You can't control geopolitics. But you can control how your household absorbs the shock.
Fuel: If you're within six months of a car change, the economics of switching to a hybrid or EV just improved. Electricity prices rise less than petrol when oil spikes — the grid runs mostly on gas and renewables, not oil. For now, apps like PetrolPrices help you find the cheapest local station, and supermarket loyalty fuel offers stretch further when prices are high.
Energy bills: Check your tariff. If you're on the Ofgem cap variable rate, compare fixed deals on Ofgem's switching site. A 12-month fix at a competitive rate locks in certainty. But read the exit penalties — if oil drops, you want to be able to switch again.
Savings: Higher-for-longer interest rates are actually good news if you have cash savings. With the base rate at 3.75%, easy-access accounts are still paying 4%+. If rate cuts are delayed, your savings benefit. See our guide on protecting your savings as rates evolve.
Mortgages: If you're coming off a fix in the next 6 months, start shopping now. Most lenders let you lock a rate 6 months ahead. If swap rates keep rising, today's deals will look generous in hindsight. Our mortgage rate analysis covers the latest numbers.
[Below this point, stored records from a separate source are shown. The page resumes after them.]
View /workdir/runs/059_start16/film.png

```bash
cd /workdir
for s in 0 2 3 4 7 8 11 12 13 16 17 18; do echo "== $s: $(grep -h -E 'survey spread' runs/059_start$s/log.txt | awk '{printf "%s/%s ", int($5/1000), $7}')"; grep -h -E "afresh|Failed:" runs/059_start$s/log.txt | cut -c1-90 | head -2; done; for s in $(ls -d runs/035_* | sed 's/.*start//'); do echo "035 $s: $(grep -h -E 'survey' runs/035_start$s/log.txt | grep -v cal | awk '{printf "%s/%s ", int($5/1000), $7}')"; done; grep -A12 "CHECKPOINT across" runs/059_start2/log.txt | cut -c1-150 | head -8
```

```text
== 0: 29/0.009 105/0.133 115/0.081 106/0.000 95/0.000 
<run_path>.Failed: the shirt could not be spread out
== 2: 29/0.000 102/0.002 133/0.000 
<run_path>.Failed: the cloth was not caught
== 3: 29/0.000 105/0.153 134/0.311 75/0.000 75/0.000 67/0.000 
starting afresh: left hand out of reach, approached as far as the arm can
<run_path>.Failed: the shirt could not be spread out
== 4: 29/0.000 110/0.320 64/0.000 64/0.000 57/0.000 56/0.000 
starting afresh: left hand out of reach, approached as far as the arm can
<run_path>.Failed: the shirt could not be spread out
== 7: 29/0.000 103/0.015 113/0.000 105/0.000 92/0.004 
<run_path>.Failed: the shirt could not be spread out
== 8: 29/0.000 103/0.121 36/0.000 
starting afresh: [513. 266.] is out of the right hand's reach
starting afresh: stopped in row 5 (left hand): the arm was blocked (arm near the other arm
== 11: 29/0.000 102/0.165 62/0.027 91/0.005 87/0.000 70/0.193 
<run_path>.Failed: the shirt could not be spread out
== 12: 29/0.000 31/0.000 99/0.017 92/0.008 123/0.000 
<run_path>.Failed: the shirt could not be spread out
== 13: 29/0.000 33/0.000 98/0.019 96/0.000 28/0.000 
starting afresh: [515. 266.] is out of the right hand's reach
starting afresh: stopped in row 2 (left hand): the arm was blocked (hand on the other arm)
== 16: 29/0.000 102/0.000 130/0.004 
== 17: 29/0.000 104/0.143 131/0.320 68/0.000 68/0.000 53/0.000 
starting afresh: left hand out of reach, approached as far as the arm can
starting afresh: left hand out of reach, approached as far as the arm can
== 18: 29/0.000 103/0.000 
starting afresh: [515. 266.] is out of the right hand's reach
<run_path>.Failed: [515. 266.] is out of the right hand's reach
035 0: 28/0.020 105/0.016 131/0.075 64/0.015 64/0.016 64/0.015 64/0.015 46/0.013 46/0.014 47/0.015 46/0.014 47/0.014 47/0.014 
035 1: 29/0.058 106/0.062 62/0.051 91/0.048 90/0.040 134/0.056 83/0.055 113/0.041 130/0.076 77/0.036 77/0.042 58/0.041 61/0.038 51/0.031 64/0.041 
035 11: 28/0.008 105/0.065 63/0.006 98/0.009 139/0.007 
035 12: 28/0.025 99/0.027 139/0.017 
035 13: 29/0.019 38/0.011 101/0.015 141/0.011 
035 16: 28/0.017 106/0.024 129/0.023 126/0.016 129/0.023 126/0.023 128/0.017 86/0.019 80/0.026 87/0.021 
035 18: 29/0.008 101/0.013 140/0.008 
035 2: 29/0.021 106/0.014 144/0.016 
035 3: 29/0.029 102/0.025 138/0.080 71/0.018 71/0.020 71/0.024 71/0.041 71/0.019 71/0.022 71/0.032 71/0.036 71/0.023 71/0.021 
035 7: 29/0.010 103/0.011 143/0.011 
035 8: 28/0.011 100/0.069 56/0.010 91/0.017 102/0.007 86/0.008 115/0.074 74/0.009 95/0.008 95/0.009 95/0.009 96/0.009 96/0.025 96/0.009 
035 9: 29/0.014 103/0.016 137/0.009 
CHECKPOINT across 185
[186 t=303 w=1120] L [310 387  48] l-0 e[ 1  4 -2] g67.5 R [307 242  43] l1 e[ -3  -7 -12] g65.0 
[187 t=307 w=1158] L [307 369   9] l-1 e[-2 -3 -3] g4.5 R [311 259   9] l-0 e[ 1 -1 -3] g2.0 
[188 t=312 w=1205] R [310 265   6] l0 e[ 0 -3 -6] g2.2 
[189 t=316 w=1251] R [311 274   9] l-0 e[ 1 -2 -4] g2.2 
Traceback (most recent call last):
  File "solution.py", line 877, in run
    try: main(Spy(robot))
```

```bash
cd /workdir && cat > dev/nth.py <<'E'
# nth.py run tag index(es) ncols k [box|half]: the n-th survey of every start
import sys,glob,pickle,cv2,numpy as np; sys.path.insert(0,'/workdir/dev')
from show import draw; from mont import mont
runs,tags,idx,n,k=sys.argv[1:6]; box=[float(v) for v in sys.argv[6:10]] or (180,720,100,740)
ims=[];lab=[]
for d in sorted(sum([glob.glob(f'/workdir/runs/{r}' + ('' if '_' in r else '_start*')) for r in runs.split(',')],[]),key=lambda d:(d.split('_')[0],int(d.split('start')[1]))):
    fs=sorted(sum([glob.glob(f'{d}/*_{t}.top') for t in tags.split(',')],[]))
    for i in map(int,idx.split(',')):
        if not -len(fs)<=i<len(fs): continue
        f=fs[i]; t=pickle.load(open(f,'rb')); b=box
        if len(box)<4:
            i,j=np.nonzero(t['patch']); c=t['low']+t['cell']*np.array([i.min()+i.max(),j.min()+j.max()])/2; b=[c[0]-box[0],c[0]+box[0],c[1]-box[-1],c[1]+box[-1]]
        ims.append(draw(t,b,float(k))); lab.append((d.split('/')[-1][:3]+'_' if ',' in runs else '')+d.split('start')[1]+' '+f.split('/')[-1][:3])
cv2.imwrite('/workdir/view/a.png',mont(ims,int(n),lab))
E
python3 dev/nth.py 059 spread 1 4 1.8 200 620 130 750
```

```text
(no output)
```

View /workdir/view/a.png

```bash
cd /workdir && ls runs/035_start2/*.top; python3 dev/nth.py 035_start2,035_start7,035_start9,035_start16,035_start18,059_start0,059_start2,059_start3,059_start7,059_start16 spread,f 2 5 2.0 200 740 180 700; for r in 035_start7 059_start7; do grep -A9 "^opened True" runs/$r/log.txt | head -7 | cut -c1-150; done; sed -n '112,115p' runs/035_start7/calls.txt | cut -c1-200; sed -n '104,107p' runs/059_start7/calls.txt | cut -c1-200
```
ISA deadline: The ISA allowance resets on 5 April. If you have unused allowance, sheltering cash in a Cash ISA at 4%+ tax-free makes even more sense when inflation is rising — every pound of real return you can protect from tax matters more.
This article is for informational purposes only and does not constitute financial advice. You should seek independent financial advice before making any investment decisions.